Karim Wade avait annoncé l’échéance de début janvier 2010 pour l’envol
de Sénégal Airlines. Un rendez-vous manqué. Novembre, le meilleur timing
A noter que Sénégal Airlines ne pourra prendre les airs qu’au mois de
novembre 2010 coïncidant avec le début de la tranche d’hiver, à en
croire un spécialiste du secteur. Car, prévient-il, si jamais le
ministère des Transports aériens démarre les vols au mois d’août
prochain comme il le souhaite, il va se mordre les doigts. Il se
retrouvera avec des miettes sur le marché des transports aériens, du
fait que la majorité des voyageurs aura déjà fait sa réservation.
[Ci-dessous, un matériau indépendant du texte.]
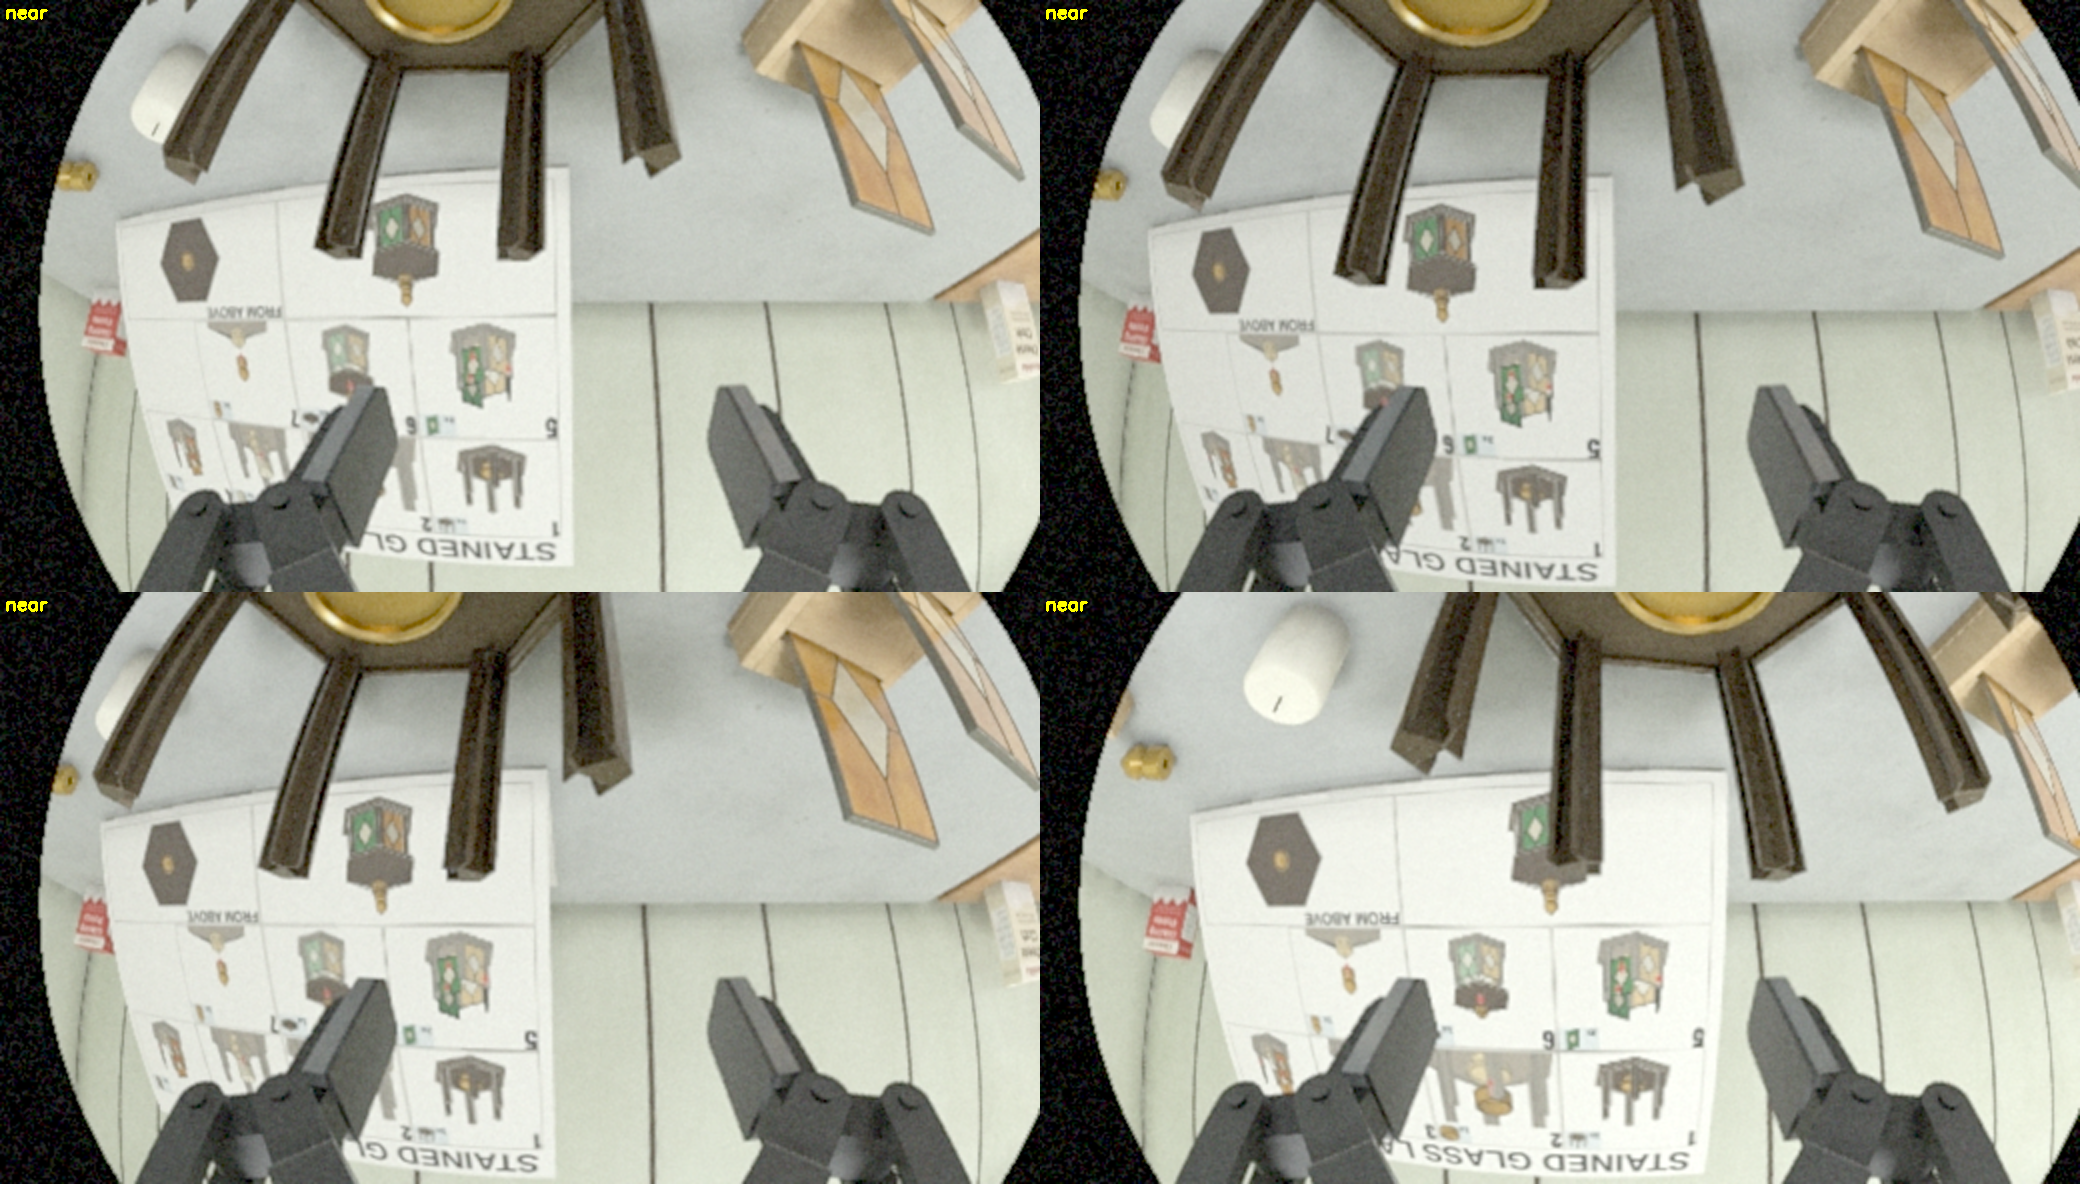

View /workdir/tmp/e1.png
La
tranche d’hiver démarre en réalité le 1er novembre jusqu’au 31 mars.
«C’est pour cette raison que toutes les compagnies démarrent avec les
tranches d’été ou d’hiver», expliquent des sources proches du réseau de
planning de la nouvelle compagnie aérienne. Ces mêmes sources disent
avoir mis en garde les autorités en charge de la nouvelle compagnie
aérienne contre «tout démarrage en milieu de n’importe quelle tranche
d’horaire». «Elles (les autorités) vont certainement rater l’heure
d’été (Ndlr : 1er avril au 31 octobre), elles n’ont qu’à attendre la
prochaine tranche d’hiver de novembre», insistent nos interlocuteurs.